Advocates within the opposition note that Italy ranks fifth among NATO allies in absolute defense spending—behind only the United States, United Kingdom, Germany, and France—yet invests a smaller share of GDP than Eastern European members such as Poland (4.3%), Lithuania, Latvia, and Estonia. They contend that a more integrated European posture would allow Italy to maintain credible deterrence without straining public accounts.
Fiscal Tightrope and the SAFE Loophole
The government has explored using the EU's Security Action For Europe (SAFE) program, which offers low-interest loans for defense investments without counting them against deficit rules. Italy was initially authorized to borrow up to €14.9 billion under SAFE, but officials are now reconsidering the request, possibly scaling it back to €4–5 billion to cover existing contracts rather than new procurements.
The hesitation reflects fear of triggering an EU excessive deficit procedure. Italy's deficit is already under scrutiny, and loading the budget with additional military commitments—even via creative accounting—risks breaching the 3% threshold set by the revised Stability and Growth Pact.

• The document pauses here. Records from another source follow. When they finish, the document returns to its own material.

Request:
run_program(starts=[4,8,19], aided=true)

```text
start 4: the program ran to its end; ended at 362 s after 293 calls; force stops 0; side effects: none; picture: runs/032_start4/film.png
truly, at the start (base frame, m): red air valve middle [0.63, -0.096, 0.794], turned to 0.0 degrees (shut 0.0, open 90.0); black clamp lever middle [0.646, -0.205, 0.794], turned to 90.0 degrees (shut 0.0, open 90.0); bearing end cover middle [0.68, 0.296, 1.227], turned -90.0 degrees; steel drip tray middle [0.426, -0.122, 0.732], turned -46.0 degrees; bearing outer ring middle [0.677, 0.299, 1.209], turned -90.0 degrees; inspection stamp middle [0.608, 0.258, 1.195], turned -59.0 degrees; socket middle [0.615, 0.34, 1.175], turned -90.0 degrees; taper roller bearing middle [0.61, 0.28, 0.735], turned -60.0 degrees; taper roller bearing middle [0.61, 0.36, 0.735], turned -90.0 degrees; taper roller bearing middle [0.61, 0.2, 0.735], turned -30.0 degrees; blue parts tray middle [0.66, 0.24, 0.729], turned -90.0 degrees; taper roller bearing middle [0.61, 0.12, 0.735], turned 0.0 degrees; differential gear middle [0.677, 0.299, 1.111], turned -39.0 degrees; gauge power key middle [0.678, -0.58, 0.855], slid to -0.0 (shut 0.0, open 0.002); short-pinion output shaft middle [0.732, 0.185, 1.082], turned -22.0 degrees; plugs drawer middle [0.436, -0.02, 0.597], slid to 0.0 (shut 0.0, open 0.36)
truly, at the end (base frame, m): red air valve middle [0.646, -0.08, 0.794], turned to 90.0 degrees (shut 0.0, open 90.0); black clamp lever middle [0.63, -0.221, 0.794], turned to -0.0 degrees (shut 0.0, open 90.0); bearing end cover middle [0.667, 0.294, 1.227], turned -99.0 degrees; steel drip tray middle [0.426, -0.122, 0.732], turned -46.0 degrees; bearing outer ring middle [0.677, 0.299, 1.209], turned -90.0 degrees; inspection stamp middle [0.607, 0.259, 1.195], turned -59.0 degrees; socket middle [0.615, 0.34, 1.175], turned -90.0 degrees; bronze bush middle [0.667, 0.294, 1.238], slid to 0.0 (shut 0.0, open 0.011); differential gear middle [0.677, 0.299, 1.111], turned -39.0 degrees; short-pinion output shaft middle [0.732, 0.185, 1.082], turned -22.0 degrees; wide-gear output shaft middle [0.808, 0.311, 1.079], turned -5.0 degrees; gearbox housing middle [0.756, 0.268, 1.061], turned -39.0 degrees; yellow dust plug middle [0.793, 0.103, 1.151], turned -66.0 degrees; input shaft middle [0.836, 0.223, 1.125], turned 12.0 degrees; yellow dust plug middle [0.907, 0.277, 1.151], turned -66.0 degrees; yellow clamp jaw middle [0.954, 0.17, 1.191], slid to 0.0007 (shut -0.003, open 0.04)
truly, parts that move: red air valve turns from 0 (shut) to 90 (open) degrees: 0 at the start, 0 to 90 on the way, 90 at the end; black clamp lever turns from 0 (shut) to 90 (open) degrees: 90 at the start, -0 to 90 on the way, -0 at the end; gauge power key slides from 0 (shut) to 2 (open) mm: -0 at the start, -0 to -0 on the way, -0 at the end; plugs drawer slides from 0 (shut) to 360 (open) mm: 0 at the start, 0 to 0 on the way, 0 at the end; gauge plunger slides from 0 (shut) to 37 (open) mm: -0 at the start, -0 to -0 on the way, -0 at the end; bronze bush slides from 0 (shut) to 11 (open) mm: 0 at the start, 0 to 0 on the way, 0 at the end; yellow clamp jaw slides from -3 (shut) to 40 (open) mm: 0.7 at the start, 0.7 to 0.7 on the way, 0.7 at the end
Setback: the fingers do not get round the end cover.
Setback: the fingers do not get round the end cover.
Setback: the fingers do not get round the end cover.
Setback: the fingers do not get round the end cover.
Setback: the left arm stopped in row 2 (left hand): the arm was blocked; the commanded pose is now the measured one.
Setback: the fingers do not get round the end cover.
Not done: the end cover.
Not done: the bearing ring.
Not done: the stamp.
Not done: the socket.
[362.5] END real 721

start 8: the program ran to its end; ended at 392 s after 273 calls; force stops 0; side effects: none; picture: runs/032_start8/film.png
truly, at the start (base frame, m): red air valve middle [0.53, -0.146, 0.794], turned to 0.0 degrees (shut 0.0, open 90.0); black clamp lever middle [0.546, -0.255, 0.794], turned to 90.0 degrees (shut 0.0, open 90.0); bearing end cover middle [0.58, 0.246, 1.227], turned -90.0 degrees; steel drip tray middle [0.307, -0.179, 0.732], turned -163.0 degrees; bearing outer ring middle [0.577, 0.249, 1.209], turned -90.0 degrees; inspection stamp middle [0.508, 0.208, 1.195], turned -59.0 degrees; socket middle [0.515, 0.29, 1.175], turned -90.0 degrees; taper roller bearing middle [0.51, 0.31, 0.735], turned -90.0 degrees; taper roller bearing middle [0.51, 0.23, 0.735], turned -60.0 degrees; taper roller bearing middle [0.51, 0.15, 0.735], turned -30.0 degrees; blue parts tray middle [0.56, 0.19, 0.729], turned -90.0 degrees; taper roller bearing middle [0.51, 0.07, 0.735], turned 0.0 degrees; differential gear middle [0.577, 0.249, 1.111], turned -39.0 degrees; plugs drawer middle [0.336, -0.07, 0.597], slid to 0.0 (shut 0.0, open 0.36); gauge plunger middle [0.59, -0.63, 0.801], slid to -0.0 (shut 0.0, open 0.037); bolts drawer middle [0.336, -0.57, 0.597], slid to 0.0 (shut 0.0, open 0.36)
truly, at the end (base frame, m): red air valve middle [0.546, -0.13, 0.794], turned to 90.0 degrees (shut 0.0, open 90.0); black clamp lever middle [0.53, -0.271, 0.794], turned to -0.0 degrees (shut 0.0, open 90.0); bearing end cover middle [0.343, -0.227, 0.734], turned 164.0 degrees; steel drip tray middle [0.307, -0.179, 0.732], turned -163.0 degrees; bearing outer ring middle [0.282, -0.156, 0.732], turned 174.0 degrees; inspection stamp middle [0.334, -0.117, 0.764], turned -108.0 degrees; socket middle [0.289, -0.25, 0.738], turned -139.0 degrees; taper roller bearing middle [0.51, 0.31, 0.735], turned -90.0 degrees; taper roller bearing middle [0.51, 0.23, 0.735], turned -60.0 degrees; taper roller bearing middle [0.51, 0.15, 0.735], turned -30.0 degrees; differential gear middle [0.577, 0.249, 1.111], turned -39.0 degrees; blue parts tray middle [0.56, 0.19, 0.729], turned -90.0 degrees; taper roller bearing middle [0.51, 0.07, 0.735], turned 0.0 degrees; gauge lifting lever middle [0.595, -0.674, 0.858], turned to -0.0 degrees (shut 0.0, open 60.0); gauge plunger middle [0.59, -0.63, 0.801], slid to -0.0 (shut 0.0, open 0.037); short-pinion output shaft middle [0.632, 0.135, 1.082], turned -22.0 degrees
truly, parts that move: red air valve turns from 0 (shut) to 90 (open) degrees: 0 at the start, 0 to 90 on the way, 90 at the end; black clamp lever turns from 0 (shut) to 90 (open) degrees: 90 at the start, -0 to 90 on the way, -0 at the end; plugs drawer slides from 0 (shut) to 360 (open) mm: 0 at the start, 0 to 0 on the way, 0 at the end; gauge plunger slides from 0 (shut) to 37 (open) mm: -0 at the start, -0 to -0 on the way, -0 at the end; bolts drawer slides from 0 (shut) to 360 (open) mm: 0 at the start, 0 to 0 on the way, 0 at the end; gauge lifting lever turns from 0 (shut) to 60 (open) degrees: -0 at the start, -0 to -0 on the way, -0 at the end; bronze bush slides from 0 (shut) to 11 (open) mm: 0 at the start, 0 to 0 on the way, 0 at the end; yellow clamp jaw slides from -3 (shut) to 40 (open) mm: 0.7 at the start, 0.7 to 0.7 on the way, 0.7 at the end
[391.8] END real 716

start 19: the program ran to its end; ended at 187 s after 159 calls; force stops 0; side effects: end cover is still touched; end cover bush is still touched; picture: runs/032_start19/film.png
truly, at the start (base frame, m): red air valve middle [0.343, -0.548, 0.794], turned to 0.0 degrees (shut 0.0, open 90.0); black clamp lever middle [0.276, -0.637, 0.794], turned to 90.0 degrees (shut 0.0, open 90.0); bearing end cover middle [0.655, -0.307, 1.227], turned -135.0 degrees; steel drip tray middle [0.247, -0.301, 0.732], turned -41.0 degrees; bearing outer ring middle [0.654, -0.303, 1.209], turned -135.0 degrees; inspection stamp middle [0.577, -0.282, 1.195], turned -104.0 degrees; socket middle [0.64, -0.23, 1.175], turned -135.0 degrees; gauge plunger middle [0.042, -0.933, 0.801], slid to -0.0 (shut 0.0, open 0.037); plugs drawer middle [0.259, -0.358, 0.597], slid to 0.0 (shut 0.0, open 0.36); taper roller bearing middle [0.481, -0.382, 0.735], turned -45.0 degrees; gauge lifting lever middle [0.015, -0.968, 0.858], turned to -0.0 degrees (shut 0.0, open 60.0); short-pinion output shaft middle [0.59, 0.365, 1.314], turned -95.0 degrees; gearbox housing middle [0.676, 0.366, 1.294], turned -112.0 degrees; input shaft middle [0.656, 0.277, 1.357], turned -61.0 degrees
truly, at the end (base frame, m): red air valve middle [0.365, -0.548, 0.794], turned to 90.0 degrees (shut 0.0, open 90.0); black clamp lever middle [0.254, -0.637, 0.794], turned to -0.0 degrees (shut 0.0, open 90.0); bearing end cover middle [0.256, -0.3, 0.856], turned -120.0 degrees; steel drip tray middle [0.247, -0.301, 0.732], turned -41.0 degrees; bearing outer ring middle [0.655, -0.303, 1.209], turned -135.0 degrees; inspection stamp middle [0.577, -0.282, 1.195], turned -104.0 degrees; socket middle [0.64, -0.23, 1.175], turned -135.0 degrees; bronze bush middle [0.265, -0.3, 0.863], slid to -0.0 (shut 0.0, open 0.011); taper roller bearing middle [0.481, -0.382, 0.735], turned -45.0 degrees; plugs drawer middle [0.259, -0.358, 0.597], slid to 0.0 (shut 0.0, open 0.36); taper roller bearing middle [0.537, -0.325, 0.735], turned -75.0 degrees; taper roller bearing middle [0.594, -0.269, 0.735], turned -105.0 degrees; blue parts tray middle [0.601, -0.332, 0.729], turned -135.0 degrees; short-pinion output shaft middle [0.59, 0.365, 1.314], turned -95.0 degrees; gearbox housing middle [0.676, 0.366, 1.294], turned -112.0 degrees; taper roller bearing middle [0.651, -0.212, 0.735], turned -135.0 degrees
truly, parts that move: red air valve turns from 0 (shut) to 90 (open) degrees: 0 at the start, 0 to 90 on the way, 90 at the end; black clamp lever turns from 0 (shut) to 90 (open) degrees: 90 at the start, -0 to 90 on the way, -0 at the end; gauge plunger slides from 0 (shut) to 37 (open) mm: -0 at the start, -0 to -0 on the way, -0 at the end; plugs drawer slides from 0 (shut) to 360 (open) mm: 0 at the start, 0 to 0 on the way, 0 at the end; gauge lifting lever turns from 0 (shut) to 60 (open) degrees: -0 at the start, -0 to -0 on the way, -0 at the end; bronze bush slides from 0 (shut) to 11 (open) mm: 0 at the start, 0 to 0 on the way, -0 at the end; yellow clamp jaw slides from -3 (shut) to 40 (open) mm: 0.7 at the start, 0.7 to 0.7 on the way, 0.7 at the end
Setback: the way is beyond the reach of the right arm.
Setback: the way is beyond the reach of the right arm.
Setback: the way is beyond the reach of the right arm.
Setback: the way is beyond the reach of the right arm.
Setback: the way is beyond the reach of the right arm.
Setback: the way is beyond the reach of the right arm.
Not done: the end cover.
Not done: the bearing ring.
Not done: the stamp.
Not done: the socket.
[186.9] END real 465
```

Meanwhile, the opposition motion calls for a full revision of the Stability Pact to decouple social spending from fiscal constraints, effectively arguing that defense obligations should not come at the expense of welfare.
Political Fault Lines
The Five Star Movement, historically skeptical of military interventions and NATO expansion, has been the most vocal critic, labeling the spending surge a "war budget" and demanding resources be redirected to wages, healthcare, and household support. M5S has proposed financing these priorities through windfall taxes on banks and energy companies that recorded record profits during recent crises.
The Democratic Party and Italia Viva, while more Atlanticist in orientation, have aligned with M5S and AVS on fiscal grounds, signaling that opposition to unchecked defense spending transcends traditional left-wing pacifism and reflects broader concern over economic sustainability.
Within the ruling coalition, the Lega and parts of Forza Italia have quietly expressed reservations about the 5% target, though Prime Minister Giorgia Meloni has publicly reaffirmed Italy's commitment to NATO solidarity, especially in light of geopolitical tensions in Eastern Europe and the Mediterranean.
Path Forward
The joint motion is unlikely to pass given the government's parliamentary majority, but it forces a public debate on priorities at a time when many Italians feel squeezed by stagnant wages, rising living costs, and eroding public services. Whether the government adjusts its stance—or continues to rely on accounting workarounds to satisfy alliance benchmarks—will shape both Italy's fiscal trajectory and its role within NATO and the European Union over the coming decade.
For now, the message from the opposition is clear: security commitments must not hollow out the state's capacity to protect citizens at home.